Partie IV - Les chantiers de la souveraineté recouvrée
7 - Logement familial
L’accès au logement familial est le frein le plus concret à la natalité et à la mobilité sociale. Un couple en location dans 35m² ne fait pas d’enfant par impossibilité matérielle, pas par manque d’envie. La politique du logement est donc indissociable de la politique nataliste ; les deux chantiers se renforcent mutuellement dans leur objectif de rééquilibrage territorial.
Disponibilité, pas construction
Le Commissariat au Plan définit des objectifs de disponibilité de logements familiaux par département (nombre, surface minimale par enfant, accessibilité financière par rapport au revenu médian local). L’objectif est la disponibilité, pas la construction neuve : la rénovation des logements existants est la solution à favoriser en priorité, pour des raisons économiques, environnementales et patrimoniales simultanées.
Le département est doté d’un budget dédié et est libre du moyen pour atteindre l’objectif (rénovation, rachat de logements vacants, conventionnement avec propriétaires privés, construction en dernier recours). La commune reste libre de ses choix d’urbanisme : pas d’obligation de construire imposée d’en haut.
La rénovation par prêts bonifiés CDC
Les propriétaires de logements dégradés ou sous-occupés bénéficient de prêts bonifiés de la Caisse des Dépôts pour financer les travaux.

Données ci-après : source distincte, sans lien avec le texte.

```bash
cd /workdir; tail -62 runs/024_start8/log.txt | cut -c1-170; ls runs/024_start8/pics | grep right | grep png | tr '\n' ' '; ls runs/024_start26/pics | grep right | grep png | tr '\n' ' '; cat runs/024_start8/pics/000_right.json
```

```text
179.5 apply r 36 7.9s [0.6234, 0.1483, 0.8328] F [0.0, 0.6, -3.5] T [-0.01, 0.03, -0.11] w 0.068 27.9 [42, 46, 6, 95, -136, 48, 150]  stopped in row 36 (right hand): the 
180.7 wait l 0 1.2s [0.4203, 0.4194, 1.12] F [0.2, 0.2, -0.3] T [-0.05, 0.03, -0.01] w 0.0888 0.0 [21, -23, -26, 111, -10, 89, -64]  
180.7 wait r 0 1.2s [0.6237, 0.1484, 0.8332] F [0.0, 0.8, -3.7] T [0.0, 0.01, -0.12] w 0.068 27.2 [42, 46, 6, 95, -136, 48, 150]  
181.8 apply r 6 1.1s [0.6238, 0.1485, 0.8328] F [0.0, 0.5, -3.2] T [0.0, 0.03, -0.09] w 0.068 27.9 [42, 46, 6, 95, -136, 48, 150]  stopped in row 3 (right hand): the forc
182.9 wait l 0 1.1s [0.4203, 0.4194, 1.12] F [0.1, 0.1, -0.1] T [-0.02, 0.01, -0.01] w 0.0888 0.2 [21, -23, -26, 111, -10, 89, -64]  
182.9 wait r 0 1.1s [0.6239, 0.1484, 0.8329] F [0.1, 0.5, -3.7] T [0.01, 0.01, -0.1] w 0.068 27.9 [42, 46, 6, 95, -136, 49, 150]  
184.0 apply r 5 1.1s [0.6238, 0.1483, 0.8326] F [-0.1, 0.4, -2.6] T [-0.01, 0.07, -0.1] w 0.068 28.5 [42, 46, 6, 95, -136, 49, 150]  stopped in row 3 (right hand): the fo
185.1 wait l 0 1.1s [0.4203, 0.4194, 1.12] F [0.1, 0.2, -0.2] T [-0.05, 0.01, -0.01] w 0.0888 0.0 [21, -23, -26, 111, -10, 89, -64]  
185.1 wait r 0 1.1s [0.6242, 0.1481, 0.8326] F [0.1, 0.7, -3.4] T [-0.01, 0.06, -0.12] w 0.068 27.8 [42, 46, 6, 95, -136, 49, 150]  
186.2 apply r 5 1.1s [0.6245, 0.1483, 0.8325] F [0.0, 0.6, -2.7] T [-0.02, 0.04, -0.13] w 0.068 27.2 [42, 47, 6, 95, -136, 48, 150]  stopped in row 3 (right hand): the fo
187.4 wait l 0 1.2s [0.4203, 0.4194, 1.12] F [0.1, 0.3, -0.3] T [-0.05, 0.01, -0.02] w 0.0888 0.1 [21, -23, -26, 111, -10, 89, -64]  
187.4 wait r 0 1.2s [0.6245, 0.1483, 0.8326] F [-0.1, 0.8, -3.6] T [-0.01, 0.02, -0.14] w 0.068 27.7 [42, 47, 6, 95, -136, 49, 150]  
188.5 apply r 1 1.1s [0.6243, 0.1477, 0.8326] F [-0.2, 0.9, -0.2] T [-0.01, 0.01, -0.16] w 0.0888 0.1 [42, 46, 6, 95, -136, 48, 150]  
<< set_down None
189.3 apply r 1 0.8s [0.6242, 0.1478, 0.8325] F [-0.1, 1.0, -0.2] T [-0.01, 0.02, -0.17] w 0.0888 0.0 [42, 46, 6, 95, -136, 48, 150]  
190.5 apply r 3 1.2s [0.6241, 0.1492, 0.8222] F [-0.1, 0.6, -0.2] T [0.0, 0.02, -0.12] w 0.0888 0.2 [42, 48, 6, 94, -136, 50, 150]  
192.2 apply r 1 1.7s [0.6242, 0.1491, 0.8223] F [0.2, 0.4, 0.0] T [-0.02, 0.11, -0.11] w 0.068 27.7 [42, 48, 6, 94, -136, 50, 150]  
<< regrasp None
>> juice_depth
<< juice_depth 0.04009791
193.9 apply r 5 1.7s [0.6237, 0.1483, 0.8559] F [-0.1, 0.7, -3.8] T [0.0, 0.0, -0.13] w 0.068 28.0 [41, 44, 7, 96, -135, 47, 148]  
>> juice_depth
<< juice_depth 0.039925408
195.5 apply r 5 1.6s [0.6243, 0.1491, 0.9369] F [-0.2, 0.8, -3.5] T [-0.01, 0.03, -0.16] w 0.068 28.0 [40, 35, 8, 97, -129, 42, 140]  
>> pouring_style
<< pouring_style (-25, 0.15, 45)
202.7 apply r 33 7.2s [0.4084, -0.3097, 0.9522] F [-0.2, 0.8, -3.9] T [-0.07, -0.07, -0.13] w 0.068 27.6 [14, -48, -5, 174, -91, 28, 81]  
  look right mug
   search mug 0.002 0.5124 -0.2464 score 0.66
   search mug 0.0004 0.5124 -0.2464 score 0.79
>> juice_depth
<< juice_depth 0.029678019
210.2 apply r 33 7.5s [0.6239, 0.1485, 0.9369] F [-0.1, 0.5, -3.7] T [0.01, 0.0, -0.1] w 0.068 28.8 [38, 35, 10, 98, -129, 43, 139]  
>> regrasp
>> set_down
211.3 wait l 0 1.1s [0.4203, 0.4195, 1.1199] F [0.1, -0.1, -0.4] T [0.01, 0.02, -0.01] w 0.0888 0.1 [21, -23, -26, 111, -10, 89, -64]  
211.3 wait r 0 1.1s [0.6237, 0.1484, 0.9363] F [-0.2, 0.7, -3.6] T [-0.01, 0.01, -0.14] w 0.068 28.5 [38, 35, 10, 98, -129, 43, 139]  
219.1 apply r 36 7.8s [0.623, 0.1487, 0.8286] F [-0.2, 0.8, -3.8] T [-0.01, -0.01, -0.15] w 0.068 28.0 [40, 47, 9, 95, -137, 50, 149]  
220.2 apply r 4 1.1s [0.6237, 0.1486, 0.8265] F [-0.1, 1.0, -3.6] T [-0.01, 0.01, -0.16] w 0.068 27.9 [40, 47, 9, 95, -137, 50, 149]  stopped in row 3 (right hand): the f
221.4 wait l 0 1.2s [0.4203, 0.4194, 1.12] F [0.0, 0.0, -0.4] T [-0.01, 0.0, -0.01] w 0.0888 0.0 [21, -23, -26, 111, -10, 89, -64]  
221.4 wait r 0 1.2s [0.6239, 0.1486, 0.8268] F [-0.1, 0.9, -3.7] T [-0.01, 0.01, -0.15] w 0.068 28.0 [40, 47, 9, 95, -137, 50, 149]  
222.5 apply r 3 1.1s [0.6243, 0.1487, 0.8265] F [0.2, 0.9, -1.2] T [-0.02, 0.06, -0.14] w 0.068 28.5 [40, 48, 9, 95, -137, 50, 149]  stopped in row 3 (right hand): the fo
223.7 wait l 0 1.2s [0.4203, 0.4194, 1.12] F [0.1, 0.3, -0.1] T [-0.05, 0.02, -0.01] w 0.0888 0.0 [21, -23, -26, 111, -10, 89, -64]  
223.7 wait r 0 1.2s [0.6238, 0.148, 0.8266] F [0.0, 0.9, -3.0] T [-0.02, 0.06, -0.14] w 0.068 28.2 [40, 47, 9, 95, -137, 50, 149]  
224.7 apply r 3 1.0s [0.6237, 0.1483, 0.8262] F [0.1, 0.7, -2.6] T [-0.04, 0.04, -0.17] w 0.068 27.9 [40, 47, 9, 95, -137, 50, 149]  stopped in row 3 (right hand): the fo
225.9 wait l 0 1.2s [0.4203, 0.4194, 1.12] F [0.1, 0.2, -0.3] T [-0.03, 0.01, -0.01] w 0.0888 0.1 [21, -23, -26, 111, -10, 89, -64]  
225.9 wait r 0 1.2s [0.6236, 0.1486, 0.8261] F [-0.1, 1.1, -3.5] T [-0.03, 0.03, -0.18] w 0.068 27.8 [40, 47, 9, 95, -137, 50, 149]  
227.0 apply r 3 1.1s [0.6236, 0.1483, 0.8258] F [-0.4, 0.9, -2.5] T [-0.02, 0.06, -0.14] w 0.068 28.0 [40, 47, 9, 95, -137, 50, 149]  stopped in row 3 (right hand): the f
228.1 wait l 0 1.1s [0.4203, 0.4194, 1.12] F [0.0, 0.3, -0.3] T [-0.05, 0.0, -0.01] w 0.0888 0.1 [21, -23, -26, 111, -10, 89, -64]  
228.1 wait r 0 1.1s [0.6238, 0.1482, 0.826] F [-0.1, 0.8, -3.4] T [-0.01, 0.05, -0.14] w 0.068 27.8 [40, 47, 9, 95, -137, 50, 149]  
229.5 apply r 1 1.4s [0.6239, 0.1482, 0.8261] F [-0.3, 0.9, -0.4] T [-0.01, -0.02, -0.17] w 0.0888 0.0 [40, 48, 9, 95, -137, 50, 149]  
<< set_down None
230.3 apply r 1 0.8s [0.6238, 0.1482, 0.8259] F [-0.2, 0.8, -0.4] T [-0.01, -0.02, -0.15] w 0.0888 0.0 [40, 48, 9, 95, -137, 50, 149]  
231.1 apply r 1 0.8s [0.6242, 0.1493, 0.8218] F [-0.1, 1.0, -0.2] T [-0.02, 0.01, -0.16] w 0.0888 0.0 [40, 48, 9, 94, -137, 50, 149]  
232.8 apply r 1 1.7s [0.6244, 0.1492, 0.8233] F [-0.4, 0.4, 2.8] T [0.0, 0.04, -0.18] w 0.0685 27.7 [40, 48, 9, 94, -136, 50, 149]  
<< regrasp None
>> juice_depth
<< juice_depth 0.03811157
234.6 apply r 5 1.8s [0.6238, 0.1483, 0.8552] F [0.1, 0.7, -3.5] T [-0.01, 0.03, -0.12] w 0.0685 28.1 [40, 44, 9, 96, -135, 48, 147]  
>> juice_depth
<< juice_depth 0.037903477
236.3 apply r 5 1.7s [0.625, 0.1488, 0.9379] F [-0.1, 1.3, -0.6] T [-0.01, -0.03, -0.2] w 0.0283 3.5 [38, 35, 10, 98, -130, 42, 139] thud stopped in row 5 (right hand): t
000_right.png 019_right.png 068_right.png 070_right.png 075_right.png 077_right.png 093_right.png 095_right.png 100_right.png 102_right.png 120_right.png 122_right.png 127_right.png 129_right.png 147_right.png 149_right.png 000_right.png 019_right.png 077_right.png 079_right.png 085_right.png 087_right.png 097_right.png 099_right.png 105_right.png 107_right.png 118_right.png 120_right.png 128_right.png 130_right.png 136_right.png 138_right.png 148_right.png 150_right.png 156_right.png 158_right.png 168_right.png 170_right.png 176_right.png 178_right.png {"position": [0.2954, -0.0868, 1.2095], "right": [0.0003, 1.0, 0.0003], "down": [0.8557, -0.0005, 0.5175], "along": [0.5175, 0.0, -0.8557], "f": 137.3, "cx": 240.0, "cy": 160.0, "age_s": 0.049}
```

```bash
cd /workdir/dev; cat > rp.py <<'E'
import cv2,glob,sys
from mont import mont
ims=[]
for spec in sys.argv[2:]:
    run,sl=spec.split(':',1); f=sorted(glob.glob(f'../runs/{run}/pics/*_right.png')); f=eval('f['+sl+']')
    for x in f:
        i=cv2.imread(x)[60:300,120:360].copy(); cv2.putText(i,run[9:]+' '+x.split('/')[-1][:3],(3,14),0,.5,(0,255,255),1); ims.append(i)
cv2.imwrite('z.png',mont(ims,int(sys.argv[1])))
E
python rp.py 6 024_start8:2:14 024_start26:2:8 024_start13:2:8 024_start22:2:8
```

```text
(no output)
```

Ces prêts ne sont pas des exonérations fiscales : l’argent est remboursé et retourne dans le circuit économique financer de nouveaux projets. La condition est contractuelle et non négociable : le logement rénové doit être mis en location dans les mois suivant la fin des travaux. Si le propriétaire ne s’exécute pas, le prêt bascule au taux de marché majoré d’une pénalité, et en cas de défaut persistant, la saisie du bien est possible.
Ce mécanisme produit des bénéfices multiples simultanément : logements familiaux disponibles, habitat insalubre résorbé, activité pour les artisans et PME du BTP, patrimoine bâti national entretenu. C’est la logique circuitiste appliquée au logement ; chaque euro investi crée de la valeur à chaque passage.
La coercition sur les logements vacants
Tant qu’il existe des sans-abri sur le territoire national, un logement vacant est une situation inacceptable. La détection est automatique : croisement fiscal entre le registre cadastral et les consommations d’eau et d’électricité, avec un recensement systématique par le département.
La réponse est graduée. D’abord une taxation progressive de la vacance : plus le logement reste vide, plus la taxe est lourde, jusqu’à rendre la vacance économiquement intenable. Si le propriétaire refuse malgré tout de mettre en location, le département exerce son droit de préemption à prix de marché contraint. En dernier recours, si des sans-abri sont avérés sur le territoire et des logements vacants identifiés, la réquisition s’applique, avec indemnisation du propriétaire mais sans possibilité de refus. L’intérêt national prime sur le droit de propriété absolu.
Des cas particuliers sont traités spécifiquement. Les successions bloquées font l’objet d’une procédure judiciaire accélérée. Les logements dégradés bénéficient de l’aide à la rénovation conditionnée à la mise en location. Les résidences secondaires sont soumises à la taxation de vacance en zone tendue, mais pas à la réquisition, qui reste réservée aux logements dont la vacance est inexpliquée face à une demande avérée.